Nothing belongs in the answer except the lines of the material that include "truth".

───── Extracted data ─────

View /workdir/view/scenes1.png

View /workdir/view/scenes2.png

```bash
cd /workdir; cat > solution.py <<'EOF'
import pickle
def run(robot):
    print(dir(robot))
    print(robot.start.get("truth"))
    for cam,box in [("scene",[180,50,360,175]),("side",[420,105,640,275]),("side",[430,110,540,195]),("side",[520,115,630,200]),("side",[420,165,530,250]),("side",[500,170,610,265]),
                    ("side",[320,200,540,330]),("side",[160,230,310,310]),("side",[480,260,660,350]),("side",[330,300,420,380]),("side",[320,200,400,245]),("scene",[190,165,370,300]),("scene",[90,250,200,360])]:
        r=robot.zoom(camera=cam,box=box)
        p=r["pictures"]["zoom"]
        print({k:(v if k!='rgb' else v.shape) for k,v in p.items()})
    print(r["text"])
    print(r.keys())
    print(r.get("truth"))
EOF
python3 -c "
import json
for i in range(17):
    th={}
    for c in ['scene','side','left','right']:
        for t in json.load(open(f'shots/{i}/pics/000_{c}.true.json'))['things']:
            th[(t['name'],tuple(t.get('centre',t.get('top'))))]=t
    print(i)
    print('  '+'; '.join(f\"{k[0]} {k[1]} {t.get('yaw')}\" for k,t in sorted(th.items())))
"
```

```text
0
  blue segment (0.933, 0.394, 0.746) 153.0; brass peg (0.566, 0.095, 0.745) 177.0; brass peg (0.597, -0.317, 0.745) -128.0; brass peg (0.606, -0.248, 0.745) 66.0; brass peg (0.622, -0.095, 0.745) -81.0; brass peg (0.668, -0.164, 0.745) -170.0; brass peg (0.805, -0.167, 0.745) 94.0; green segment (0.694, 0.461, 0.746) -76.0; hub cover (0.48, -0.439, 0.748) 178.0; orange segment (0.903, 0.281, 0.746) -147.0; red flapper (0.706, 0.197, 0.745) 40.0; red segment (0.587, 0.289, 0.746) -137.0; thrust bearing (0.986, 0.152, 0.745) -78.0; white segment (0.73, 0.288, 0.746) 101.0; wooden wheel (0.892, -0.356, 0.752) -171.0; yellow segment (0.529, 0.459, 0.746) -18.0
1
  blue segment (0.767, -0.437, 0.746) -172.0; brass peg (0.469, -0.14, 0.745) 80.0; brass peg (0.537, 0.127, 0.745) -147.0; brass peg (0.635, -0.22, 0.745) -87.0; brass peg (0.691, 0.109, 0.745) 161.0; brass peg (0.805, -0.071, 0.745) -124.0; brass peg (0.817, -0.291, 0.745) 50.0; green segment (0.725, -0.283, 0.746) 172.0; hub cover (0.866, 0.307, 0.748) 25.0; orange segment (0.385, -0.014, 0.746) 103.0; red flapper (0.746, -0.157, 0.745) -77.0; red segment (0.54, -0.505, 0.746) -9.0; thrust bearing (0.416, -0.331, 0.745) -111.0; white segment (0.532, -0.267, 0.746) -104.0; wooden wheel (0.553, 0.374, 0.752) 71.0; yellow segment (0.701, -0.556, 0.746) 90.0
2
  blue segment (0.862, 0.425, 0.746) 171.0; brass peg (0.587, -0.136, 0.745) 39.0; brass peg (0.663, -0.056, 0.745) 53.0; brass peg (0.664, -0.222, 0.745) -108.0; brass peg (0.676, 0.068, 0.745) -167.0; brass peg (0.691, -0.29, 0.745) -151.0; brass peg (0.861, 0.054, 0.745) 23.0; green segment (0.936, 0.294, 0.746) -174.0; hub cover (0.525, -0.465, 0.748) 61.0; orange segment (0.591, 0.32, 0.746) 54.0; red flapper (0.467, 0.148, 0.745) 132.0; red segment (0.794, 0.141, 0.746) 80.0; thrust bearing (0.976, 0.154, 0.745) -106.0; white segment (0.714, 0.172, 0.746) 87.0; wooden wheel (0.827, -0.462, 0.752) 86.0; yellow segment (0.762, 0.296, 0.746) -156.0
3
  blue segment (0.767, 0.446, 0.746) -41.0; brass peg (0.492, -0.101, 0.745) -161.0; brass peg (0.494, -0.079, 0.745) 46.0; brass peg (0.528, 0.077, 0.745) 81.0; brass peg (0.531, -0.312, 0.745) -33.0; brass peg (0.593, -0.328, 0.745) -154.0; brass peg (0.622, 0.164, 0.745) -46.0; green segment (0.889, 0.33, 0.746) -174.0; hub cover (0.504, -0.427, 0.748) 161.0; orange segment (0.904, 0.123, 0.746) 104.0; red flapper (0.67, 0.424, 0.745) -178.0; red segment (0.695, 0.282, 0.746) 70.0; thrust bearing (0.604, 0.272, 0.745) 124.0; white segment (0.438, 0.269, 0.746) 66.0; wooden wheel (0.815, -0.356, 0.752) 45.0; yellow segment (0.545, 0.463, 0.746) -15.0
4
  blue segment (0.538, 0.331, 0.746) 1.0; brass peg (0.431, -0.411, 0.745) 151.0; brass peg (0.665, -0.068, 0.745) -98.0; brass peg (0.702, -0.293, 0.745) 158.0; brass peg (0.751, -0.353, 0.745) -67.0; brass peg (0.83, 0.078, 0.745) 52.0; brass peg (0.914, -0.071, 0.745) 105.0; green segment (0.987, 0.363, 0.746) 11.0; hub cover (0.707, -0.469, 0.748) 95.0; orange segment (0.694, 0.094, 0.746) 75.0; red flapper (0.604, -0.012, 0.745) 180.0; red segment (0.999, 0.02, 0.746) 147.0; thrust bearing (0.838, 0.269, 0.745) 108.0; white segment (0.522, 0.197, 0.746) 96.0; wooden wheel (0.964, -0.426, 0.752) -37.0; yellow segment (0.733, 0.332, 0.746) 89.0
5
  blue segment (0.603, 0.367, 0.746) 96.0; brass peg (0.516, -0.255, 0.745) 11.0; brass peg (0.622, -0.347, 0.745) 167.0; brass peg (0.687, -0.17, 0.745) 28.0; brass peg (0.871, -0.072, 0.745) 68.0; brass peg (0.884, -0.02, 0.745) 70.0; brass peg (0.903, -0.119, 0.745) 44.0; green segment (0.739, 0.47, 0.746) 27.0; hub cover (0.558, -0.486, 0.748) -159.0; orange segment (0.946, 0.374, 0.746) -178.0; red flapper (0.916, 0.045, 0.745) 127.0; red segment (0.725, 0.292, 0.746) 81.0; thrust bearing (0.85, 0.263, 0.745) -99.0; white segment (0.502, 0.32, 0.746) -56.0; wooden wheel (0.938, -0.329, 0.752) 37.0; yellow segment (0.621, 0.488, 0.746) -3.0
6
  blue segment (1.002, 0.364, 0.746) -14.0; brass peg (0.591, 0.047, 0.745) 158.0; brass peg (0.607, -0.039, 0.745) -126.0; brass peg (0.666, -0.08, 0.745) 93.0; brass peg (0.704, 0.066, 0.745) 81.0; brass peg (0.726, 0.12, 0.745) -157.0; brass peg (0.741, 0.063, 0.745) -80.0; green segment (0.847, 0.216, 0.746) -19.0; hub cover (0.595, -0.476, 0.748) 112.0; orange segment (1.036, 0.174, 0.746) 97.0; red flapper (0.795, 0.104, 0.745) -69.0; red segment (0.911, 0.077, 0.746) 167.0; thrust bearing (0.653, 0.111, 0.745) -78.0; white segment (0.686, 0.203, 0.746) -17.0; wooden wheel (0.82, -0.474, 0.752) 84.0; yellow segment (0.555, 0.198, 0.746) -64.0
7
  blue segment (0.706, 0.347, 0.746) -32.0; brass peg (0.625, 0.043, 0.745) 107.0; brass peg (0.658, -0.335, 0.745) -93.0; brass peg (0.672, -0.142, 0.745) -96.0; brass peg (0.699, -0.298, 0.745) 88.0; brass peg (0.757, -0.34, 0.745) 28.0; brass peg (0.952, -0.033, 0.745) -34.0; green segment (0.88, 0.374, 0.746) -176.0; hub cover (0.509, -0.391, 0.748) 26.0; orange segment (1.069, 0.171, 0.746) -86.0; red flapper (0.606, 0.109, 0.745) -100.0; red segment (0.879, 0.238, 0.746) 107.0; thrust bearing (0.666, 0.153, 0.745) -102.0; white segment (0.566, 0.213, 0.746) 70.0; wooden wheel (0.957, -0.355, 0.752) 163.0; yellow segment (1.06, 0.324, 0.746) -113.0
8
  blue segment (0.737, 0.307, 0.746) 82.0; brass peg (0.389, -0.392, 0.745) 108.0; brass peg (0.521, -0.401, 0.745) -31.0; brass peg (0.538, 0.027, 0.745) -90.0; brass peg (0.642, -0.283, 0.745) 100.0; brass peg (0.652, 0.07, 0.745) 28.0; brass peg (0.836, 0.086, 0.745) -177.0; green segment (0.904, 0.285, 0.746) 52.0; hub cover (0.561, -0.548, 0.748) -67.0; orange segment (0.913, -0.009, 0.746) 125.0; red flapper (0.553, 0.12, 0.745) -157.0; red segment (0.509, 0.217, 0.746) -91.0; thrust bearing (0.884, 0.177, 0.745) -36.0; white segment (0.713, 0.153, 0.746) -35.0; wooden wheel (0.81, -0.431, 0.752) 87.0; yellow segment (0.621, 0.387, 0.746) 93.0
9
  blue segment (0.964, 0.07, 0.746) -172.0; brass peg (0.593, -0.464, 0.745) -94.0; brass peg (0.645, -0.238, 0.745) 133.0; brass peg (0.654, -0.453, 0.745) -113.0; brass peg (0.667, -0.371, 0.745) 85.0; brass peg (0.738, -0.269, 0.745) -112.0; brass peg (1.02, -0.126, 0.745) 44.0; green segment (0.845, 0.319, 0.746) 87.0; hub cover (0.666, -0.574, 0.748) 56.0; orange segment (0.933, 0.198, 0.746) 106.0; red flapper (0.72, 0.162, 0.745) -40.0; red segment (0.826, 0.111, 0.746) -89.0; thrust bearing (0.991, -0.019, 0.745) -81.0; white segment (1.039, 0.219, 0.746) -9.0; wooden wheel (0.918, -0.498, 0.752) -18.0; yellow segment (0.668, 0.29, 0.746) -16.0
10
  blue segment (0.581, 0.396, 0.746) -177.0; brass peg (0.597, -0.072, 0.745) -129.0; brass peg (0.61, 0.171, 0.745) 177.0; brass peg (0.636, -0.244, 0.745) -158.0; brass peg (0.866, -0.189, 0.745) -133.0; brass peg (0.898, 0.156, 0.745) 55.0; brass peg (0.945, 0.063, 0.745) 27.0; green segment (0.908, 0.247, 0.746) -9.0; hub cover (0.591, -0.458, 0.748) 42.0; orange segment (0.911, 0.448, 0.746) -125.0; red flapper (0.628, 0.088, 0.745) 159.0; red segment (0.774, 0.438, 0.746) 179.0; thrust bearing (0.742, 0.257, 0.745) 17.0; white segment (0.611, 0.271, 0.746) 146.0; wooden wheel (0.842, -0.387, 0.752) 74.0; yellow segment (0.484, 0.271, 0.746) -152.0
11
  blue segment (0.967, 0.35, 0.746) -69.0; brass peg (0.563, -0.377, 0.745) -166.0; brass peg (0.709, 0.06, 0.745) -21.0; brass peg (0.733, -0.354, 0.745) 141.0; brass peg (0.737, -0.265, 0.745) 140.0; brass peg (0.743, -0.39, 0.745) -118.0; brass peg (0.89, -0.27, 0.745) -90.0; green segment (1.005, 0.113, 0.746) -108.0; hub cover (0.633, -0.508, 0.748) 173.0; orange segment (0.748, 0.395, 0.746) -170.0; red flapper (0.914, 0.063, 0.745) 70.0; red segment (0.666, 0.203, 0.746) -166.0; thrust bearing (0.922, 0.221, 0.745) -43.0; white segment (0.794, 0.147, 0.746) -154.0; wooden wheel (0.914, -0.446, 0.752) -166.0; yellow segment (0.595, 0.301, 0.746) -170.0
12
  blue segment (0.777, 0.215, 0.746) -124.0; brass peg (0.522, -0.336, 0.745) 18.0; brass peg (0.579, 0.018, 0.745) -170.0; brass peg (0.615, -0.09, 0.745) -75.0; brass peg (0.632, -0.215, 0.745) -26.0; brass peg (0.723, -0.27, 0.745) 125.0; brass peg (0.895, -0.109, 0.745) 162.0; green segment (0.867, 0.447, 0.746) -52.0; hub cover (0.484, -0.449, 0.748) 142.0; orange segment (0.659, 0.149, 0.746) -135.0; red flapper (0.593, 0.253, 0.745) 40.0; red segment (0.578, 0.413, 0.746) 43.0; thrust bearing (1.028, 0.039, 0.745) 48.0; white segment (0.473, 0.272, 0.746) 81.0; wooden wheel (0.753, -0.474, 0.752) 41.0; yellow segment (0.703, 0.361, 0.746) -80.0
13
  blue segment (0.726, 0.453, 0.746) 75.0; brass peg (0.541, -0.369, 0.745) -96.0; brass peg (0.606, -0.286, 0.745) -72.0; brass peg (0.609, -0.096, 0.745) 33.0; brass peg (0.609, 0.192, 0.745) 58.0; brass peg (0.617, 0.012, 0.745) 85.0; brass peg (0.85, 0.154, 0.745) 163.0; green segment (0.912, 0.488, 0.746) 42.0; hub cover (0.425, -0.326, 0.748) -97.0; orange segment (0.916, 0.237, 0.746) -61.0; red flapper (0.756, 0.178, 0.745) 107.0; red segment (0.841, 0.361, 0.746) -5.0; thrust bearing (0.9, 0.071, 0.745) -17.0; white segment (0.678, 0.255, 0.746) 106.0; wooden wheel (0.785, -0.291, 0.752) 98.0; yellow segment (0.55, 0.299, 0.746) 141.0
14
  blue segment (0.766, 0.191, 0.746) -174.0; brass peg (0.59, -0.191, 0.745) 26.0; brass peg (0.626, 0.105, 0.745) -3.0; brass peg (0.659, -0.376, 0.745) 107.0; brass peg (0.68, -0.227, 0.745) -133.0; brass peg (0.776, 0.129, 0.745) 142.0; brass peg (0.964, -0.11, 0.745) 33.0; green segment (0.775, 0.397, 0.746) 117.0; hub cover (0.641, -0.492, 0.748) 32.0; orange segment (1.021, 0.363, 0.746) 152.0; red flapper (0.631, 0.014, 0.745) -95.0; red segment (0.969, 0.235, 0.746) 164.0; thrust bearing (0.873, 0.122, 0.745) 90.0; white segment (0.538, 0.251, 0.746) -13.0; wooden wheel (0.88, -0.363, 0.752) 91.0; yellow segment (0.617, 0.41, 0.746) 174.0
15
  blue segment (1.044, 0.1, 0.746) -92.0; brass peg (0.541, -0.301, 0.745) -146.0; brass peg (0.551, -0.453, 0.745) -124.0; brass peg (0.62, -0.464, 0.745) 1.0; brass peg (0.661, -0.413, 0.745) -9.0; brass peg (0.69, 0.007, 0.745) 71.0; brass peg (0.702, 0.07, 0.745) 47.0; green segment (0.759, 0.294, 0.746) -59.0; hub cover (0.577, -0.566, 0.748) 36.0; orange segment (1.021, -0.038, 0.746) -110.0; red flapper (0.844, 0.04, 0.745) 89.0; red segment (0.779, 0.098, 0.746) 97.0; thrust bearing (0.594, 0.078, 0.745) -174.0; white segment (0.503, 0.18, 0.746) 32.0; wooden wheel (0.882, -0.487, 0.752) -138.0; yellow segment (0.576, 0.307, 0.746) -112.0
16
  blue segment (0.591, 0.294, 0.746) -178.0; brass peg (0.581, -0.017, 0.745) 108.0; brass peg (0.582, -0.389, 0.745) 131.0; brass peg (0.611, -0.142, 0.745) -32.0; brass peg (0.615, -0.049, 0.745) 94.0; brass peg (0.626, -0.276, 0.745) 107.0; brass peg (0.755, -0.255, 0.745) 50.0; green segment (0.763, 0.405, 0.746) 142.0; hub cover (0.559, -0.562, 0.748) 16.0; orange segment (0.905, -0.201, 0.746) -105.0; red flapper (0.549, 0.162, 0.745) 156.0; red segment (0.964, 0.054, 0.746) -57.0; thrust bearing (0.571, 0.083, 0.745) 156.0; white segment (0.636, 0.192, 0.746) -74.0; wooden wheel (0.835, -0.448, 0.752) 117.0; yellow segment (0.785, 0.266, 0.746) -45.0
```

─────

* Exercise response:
    print(robot.start.get("truth"))
    print(r.get("truth"))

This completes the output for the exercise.